Concourt: Skool 0, Mpumalanga 0, considered language policy 1

Neither Hoërskool Ermelo nor the Mpumalanga Education Department got what they wanted from the Constitutional Court, but both probably got what they needed. As did the country as a whole, probably.

Rugby man Danie Craven always used to say a draw is a bit like kissing your sister. That may not be the analogy that comes to mind for either the Mpumalanga Education Department or Hoërskool Ermelo, but it is pretty apt. The Constitutional Court today handed down its ruling on a dispute between those two parties. Does the school (or should that be skool?) have the right to determine its own language policy? The answer is yes. But you must review it. And please think about the needs of the local community when you do so. And report back to us. So you must change it. That’s not an exact quote, but it’s pretty much what the court means, and it will be highly unsatisfactory to both sides.
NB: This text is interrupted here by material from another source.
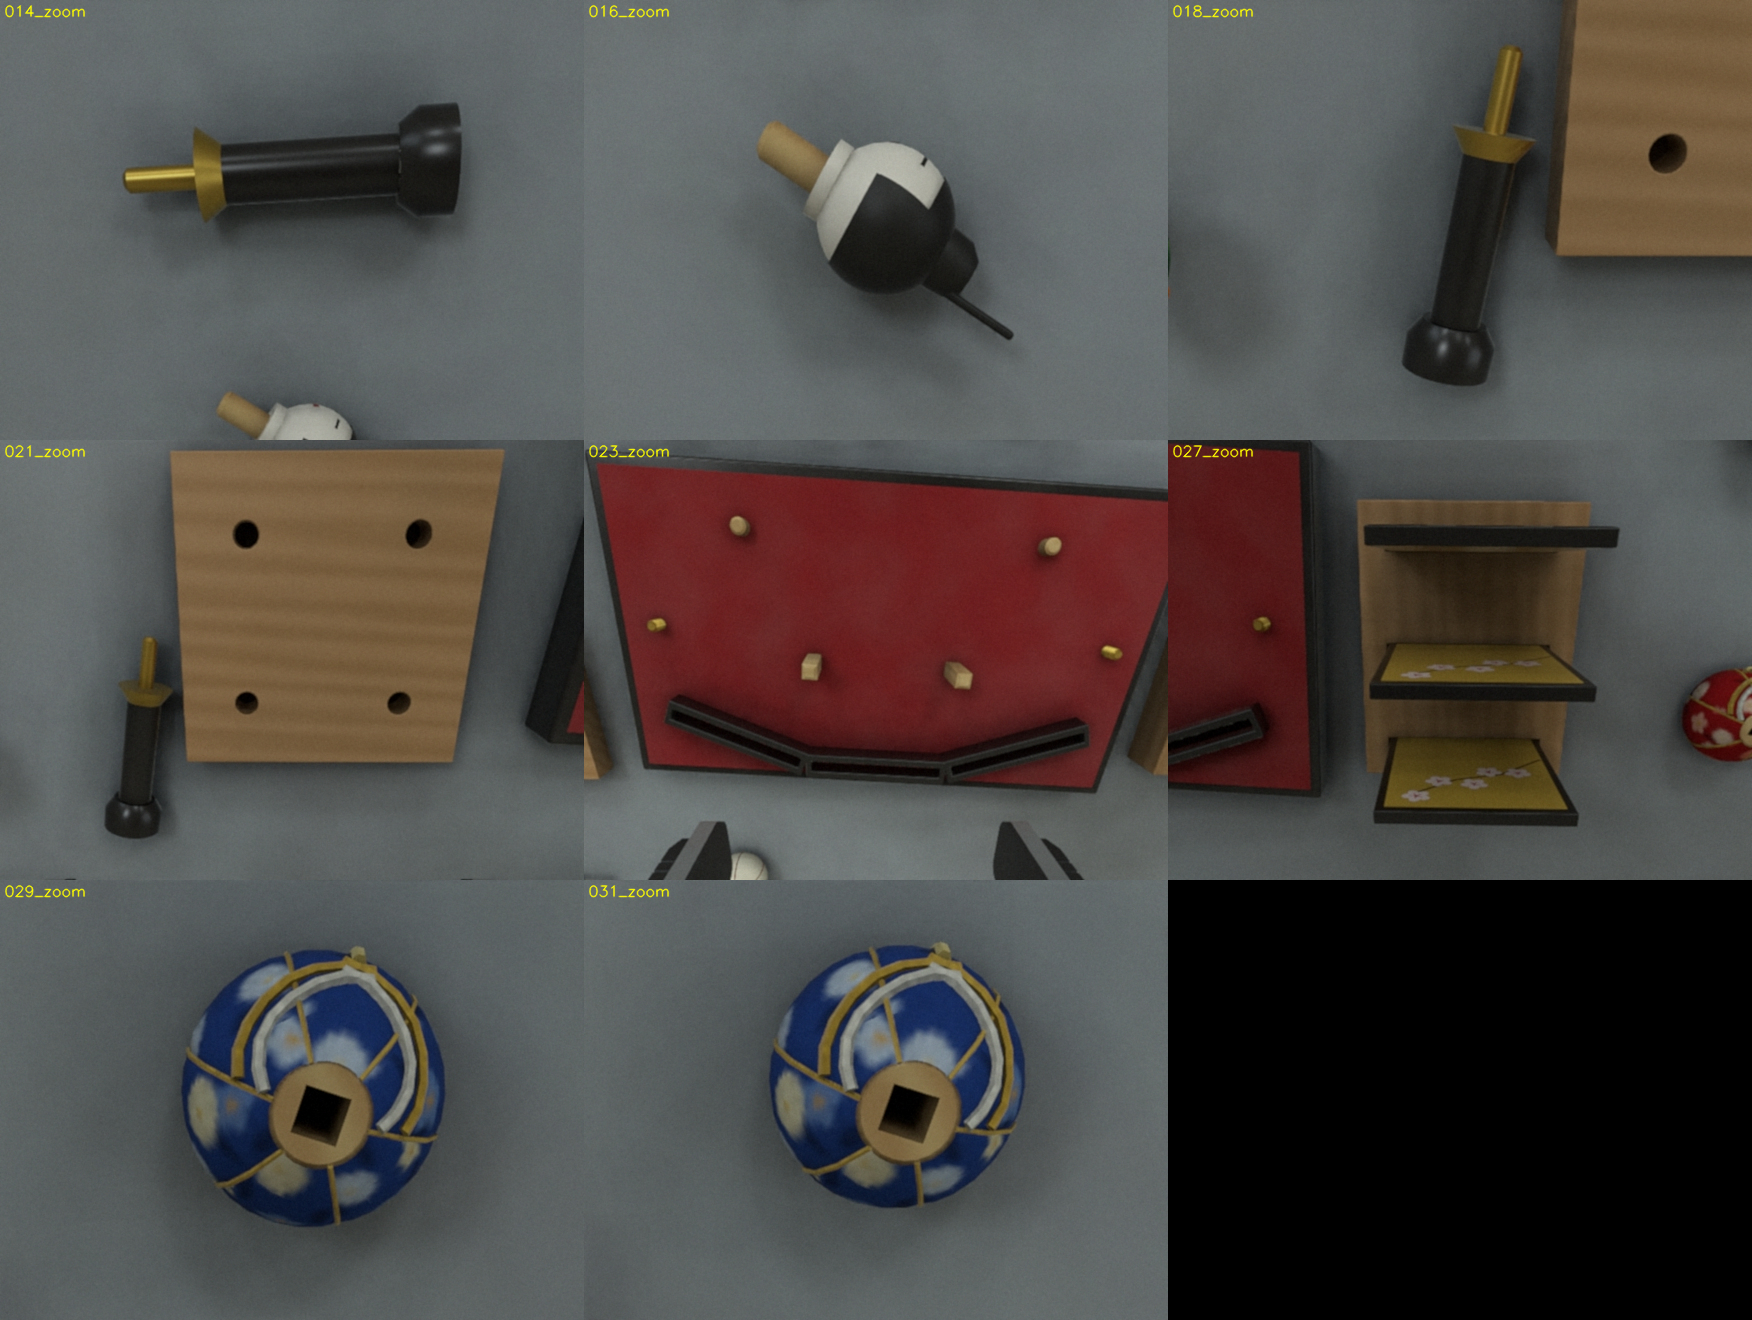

The court is clearly frustrated with both parties in this matter. It wouldn’t be like Judge Dikgang Moseneke to just let the school get away with it. It’s got to have something wrong with it to be only about one quarter full (it has around 600 learners, from a high of 2,000 several years ago), when so many other schools in the area are bursting at the seams, and thousands of pupils aren’t being taught in English at all. The Deputy Chief Justice is also clever enough to see part of this for what it appears to be: a question of race. English is a synonym for black, everywhere north of the Orange River; Afrikaans in this context means white. And language apartheid shouldn’t be allowed.

So, writing for a unanimous court, Moseneke has ordered the school to “review” its language (read racial) policies.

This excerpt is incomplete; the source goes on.